O pai desta ideia foi John Maynard Keynes, um verdadeiro showman, especializado em autopromoção. O seu ego inflado pode ser percebido no título do livro mais famoso: “A Teoria geral do emprego, dos juros e da moeda”. Talvez devesse ter incluído: é tudo o que existe entre o céu e a terra.

Em um resumo, Keynes pregou contra a matemática, que os gastos governamentais geram crescimento, sem inflação. A única presidente do Brasil era sua fiel seguidora. Vimos no que deu! Esta teoria se alastrou de uma forma mais rápida e duradoura do que a marxista, para tornar-se uma praga que afeta todo o planeta, mesmo nos países que foram o berço da democracia liberal, como os EUA.

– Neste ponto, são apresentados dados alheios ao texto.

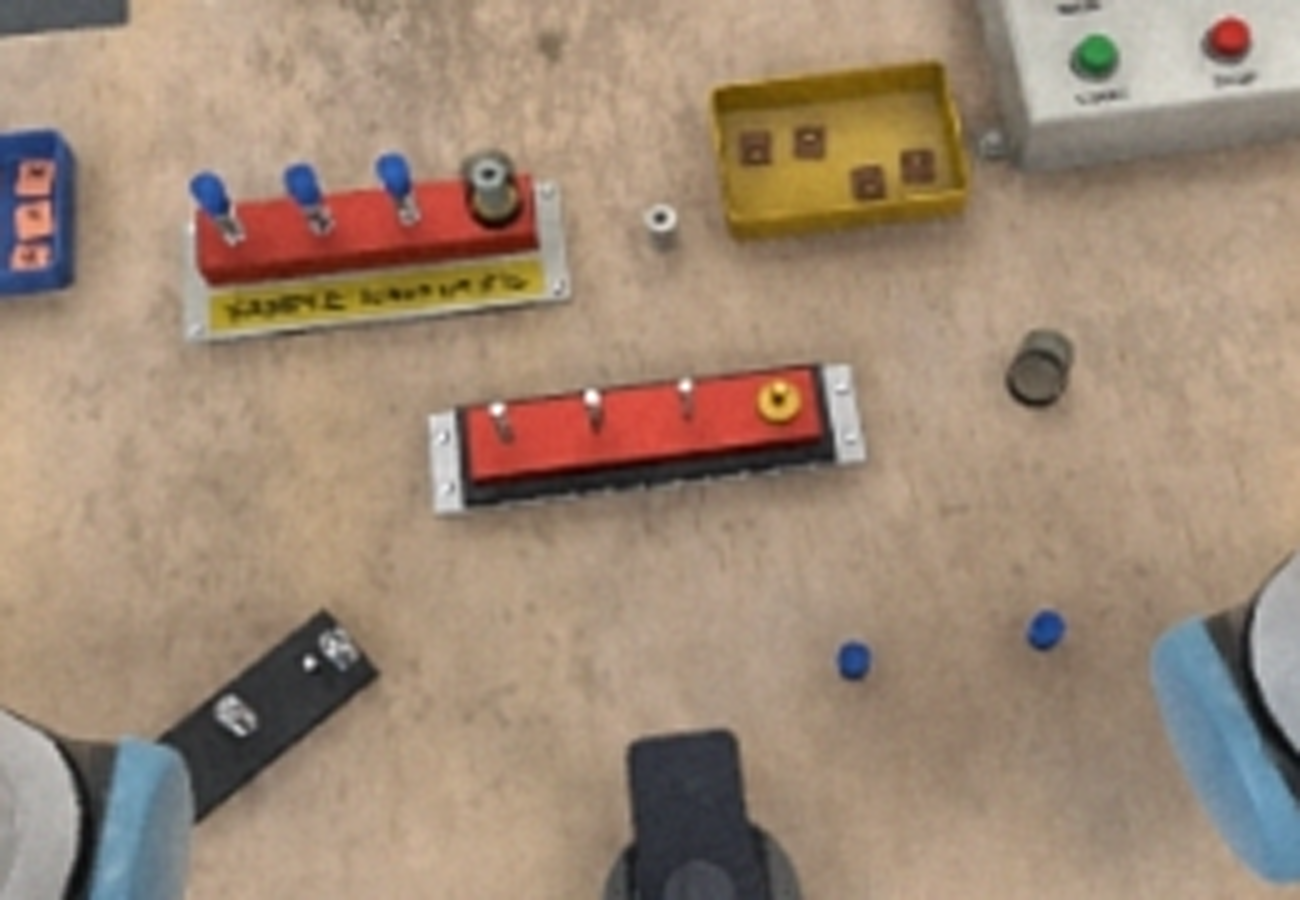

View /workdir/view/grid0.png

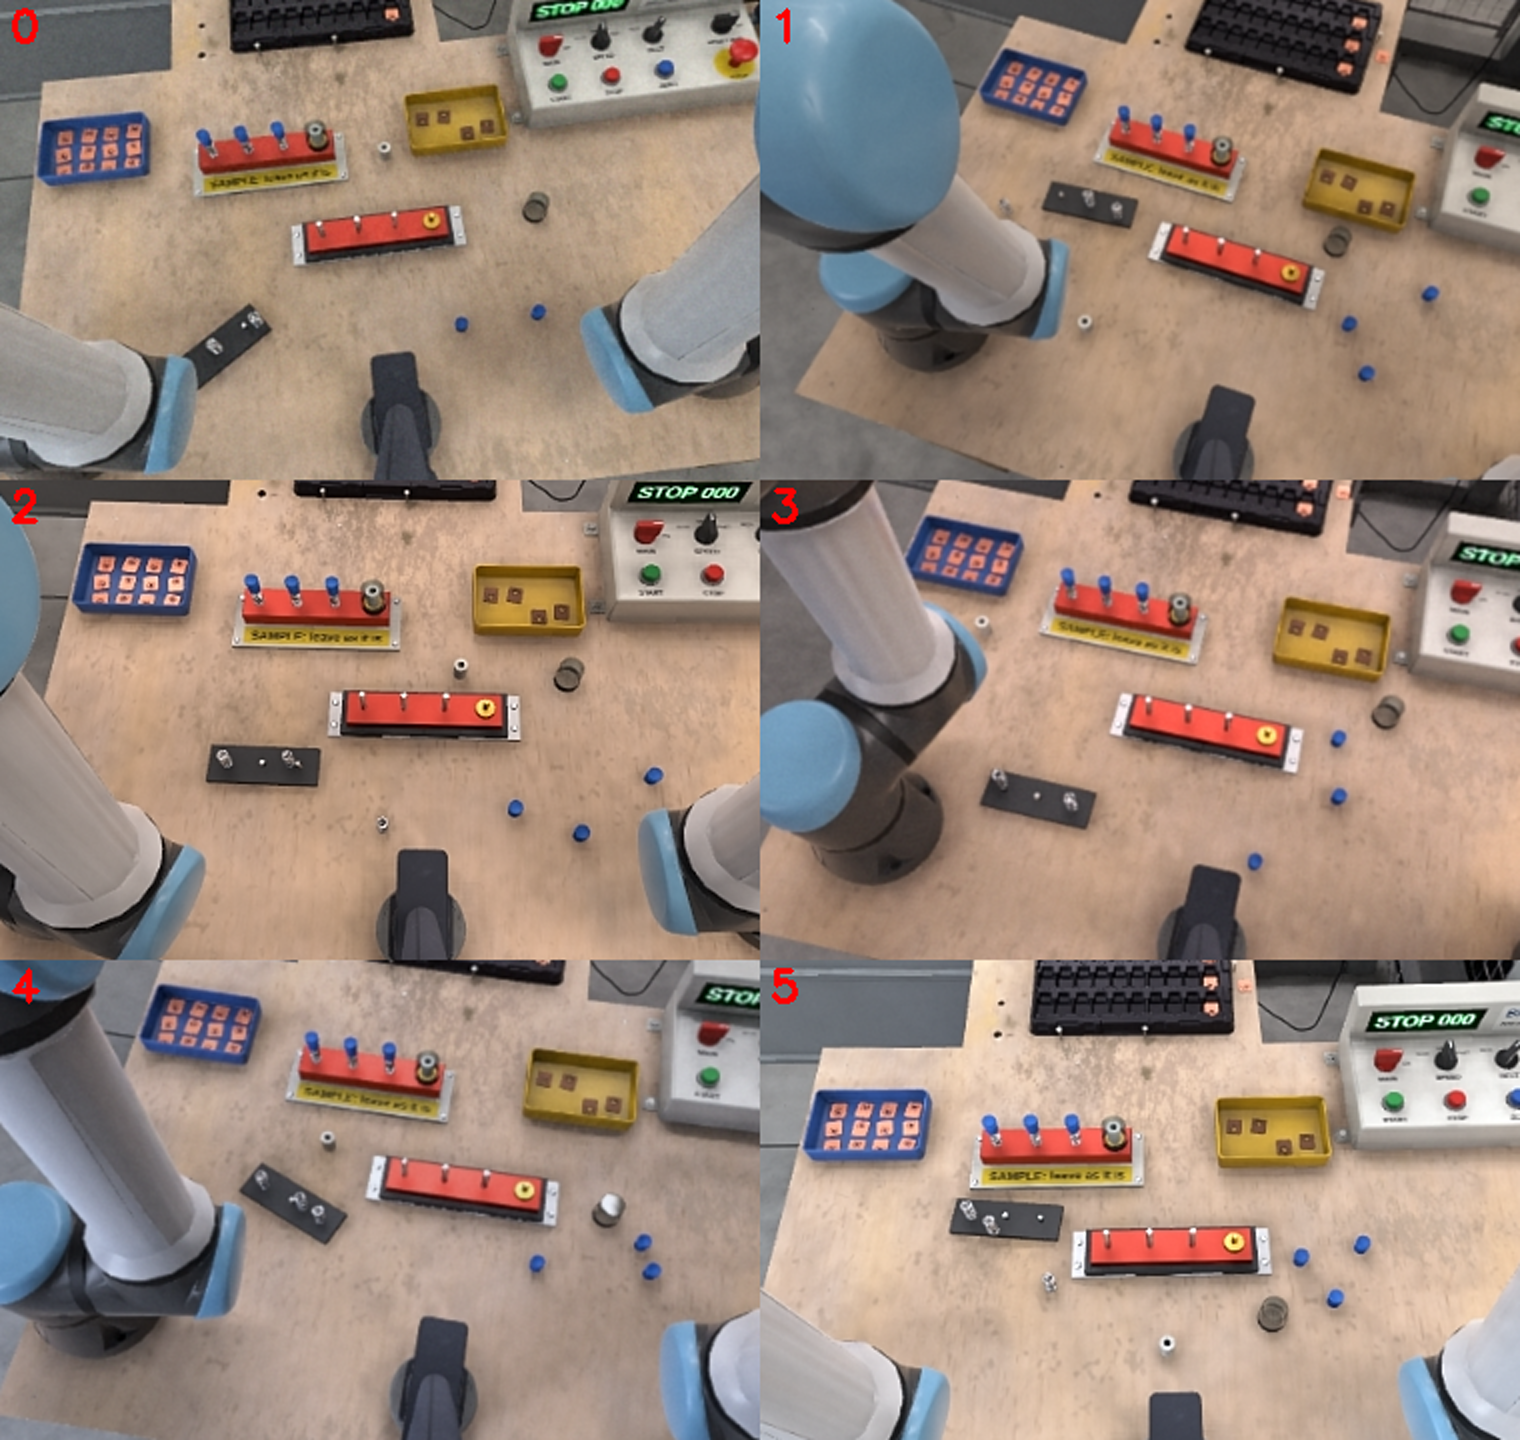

Recentemente assistimos, um tanto quanto decepcionados, o debate dos principais candidatos a presidente. Com algumas poucas diferenças de estilo, TODOS (em maiúscula) defenderam as propostas de Keynes, porque não tem coragem de acabar com o modelo de poder que o economista liberal Milton Friedman chamou de triângulo de ferro, composto por:

Políticos – Burocracia Estatal – Grupos de Interesse

Os três formam um triângulo vicioso que é alimentado pelos políticos que dão vantagens absurdas para os burocratas, que dão benefícios e privilégios para os grupos de interesse, que por sua vez, financiam os políticos, em um movimento sem fim. Você acredita que algum dos candidatos pensa em quebrar este triângulo?